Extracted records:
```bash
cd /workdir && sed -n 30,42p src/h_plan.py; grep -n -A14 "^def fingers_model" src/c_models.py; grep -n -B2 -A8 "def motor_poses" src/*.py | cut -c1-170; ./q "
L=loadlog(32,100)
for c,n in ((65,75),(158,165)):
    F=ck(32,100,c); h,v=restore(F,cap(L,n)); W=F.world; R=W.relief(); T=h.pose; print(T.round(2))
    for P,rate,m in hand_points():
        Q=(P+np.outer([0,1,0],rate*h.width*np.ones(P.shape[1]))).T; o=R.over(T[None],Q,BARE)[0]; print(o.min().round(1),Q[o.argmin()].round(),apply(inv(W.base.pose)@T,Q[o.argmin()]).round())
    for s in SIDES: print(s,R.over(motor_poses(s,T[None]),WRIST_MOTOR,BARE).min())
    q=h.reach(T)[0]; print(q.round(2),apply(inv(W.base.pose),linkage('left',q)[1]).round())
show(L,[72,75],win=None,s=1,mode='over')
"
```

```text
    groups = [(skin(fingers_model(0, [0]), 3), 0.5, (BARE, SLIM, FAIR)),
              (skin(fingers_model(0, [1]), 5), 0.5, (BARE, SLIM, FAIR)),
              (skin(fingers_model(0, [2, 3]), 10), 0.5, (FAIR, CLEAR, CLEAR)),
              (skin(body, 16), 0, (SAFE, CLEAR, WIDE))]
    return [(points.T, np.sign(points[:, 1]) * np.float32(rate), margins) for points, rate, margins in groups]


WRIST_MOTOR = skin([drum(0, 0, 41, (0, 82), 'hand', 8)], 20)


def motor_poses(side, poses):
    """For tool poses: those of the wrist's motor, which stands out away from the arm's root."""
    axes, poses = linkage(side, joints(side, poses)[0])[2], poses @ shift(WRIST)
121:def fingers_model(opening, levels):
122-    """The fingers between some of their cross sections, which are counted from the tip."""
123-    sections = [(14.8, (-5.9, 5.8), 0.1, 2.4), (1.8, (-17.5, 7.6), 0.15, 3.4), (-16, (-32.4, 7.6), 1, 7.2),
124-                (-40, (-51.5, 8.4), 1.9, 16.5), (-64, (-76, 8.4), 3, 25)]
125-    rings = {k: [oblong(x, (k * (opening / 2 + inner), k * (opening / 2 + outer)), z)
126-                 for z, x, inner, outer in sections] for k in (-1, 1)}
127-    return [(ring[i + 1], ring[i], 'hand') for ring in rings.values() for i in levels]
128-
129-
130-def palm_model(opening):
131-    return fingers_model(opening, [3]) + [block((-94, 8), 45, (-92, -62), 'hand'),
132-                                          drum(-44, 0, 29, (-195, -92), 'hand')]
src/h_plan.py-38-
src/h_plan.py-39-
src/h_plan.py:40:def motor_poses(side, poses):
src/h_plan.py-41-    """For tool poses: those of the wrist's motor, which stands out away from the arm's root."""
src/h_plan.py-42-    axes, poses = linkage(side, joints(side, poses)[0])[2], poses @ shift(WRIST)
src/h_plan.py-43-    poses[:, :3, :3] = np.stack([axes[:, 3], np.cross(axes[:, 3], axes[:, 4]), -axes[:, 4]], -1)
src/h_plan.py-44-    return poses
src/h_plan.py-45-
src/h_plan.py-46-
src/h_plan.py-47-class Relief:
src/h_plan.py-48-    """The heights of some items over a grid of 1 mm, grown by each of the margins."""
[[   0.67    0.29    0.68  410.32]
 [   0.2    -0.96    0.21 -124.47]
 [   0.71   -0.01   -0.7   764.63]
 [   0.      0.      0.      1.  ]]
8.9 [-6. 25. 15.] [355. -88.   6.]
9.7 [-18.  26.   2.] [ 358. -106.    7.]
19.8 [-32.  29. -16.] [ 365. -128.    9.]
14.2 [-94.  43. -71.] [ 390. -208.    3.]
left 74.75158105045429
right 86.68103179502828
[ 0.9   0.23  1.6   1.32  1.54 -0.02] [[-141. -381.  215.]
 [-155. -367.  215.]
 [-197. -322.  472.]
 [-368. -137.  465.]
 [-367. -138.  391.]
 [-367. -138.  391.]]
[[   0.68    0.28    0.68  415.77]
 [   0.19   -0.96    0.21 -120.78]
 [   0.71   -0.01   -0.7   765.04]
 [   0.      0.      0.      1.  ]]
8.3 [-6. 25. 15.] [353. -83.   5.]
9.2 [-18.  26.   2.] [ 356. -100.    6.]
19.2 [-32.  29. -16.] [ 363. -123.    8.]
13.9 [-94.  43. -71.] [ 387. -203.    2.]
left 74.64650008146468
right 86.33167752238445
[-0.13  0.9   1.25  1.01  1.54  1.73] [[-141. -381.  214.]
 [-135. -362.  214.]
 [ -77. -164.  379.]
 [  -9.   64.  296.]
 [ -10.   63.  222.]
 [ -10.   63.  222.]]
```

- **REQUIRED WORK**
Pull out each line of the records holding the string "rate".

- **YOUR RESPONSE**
    for P,rate,m in hand_points():
        Q=(P+np.outer([0,1,0],rate*h.width*np.ones(P.shape[1]))).T; o=R.over(T[None],Q,BARE)[0]; print(o.min().round(1),Q[o.argmin()].round(),apply(inv(W.base.pose)@T,Q[o.argmin()]).round())
    return [(points.T, np.sign(points[:, 1]) * np.float32(rate), margins) for points, rate, margins in groups]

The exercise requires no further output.